Бросая взгляд назад, любопытно отметить, насколько мало внимания руководство Германии уделяло альтернативам войне как способу разорвать окружение. Да, Бетман надеялся на восстановление дружественных отношений с Великобританией, но после провала миссии Холдейна двумя годами ранее оно все более казалось маловероятным. Кайзер время от времени выражал надежду на то, что давний союз между двумя консервативными монархиями Германии и России может быть возрожден, но сомнительно, чтобы он на самом деле верил в такую возможность. В 1914 г. известный банкир Макс Варбург записал свой разговор с ним: «Вооружение России, большое строительство в ней железных дорог были, по его мнению, подготовкой к войне, которая могла разразиться в 1916 г.
…Охваченный тревогой кайзер даже подумывал, не лучше ли напасть первым, вместо того чтобы ждать нападения»[1614]. И кайзер подобно другим руководителям Германии полагал, что конфликт с Россией неизбежен, и серьезно рассматривал возможность превентивной войны. В министерстве иностранных дел было много тех, включая Ягова и его заместителя Циммермана, которые с этим соглашались и доказывали, что дипломатическая и военная ситуация в 1914 г. особенно благоприятна для Германии[1615]. Им следовало бы вспомнить знаменитые слова Бисмарка: «Превентивная война подобна совершению самоубийства из страха перед смертью».

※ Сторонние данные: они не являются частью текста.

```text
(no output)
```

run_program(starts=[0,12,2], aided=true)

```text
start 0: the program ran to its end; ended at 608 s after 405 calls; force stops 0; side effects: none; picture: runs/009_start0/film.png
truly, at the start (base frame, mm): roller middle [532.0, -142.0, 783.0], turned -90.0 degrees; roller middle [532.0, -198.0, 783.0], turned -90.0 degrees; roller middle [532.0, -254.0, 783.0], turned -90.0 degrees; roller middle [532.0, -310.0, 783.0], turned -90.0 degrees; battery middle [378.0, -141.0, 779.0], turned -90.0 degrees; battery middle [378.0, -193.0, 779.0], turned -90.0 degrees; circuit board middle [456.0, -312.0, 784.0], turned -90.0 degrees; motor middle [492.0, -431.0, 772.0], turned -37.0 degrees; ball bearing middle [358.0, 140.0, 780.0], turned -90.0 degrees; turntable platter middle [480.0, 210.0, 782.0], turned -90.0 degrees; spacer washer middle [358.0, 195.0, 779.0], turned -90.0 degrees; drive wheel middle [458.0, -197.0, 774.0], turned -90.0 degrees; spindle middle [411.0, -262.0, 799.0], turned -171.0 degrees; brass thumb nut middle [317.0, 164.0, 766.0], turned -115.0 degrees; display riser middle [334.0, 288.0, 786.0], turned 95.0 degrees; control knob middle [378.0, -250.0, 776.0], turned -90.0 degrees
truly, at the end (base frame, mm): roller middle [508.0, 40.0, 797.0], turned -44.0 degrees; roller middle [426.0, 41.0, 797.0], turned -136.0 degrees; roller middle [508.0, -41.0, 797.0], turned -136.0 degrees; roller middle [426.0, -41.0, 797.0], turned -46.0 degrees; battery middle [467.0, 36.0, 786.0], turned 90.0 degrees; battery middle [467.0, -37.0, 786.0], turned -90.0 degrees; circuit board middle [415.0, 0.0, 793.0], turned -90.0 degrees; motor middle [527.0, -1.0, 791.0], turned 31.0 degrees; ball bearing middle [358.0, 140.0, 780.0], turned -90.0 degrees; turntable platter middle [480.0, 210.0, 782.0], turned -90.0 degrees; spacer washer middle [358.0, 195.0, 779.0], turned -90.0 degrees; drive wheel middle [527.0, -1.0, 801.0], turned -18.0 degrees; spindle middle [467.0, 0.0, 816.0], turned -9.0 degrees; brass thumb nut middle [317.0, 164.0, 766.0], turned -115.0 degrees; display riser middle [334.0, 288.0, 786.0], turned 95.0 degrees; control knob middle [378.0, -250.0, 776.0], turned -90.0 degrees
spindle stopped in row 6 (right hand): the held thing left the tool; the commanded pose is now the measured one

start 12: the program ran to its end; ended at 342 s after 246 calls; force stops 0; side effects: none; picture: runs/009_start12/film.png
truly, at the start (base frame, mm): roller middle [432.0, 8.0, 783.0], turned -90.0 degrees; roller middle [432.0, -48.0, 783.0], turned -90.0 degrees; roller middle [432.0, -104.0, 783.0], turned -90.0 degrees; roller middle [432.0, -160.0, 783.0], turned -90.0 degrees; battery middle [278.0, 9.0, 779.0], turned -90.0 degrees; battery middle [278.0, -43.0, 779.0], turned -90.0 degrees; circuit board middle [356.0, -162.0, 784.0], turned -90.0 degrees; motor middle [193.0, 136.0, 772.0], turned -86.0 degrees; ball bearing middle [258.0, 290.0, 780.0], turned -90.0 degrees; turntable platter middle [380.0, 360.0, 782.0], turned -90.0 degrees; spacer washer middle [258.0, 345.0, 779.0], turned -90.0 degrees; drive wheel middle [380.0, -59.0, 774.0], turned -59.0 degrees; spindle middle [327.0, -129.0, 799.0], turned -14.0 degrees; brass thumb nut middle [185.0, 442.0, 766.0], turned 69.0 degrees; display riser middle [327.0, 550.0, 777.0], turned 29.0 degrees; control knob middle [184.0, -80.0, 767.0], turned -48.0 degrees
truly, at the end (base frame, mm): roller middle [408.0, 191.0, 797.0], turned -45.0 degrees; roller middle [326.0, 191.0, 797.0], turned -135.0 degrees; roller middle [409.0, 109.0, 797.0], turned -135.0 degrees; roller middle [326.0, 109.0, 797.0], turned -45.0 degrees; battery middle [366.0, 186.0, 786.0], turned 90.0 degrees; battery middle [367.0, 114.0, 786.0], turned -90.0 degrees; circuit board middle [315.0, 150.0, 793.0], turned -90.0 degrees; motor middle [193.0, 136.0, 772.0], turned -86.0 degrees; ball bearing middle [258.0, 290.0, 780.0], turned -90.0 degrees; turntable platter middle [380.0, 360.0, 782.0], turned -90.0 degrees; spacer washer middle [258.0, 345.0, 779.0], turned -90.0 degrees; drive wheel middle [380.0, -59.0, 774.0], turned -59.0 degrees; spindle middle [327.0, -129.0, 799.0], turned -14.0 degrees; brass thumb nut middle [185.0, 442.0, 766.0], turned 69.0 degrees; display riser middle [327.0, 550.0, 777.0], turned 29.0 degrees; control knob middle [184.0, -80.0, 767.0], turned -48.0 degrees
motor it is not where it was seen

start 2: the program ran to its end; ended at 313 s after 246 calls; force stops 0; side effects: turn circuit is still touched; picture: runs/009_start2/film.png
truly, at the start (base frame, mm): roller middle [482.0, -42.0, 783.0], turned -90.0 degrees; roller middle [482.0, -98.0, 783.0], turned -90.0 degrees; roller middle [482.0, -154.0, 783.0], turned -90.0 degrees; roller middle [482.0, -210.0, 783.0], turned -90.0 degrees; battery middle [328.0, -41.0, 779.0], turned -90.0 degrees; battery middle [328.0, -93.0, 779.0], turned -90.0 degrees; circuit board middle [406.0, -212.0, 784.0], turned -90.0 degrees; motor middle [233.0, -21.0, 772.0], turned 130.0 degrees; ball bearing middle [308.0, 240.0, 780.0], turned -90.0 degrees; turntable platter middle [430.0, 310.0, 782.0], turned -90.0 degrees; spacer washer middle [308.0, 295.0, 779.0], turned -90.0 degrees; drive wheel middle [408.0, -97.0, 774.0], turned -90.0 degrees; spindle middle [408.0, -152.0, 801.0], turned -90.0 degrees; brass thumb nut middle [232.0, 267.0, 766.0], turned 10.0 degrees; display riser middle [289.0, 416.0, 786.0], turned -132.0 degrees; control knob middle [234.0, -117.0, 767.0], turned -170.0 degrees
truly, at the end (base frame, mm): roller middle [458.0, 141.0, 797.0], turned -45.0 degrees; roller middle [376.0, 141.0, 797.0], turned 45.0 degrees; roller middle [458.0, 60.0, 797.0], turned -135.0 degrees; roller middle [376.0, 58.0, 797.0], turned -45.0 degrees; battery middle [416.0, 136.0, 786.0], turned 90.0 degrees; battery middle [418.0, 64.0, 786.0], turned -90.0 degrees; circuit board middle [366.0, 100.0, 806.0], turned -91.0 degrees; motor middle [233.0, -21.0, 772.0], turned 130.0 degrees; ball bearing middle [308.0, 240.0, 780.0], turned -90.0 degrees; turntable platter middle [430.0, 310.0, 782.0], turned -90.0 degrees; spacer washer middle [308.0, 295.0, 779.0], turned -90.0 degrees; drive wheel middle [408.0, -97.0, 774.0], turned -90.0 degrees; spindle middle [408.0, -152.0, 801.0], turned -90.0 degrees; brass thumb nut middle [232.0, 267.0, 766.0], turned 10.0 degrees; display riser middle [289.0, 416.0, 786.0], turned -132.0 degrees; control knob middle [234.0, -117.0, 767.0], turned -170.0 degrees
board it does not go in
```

Высшее военное руководство, если уж на то пошло, было даже больше психологически готово к войне, чем гражданское. Строительство Кильского канала было почти завершено, и к 25 июля немецкие дредноуты могли уже безопасно курсировать по нему в обоих направлениях между Северным и Балтийским морями. Да, армия еще не достигла увеличения своей численности, но новая программа России только началась. На поминальной службе по Францу-Фердинанду 3 июля военный представитель Саксонии завел разговор с Вальдерзее. Этот генерал, как он сообщил своему правительству, считал, что война может начаться в любой момент. Генеральный штаб Германии был готов: «У меня сложилось впечатление, что они сочли бы войну весьма кстати, если бы она началась прямо сейчас. Условия и перспективы для нас не станут лучше»[1616]. Что придавало военному руководству Германии уверенности? То, что его стратегия была полностью перенесена на карты. «Вооруженные планом Шлифена, – написал позже Гренер из Генерального штаба, – мы верили, что можем спокойно ожидать неизбежного военного конфликта с нашим соседом…»[1617]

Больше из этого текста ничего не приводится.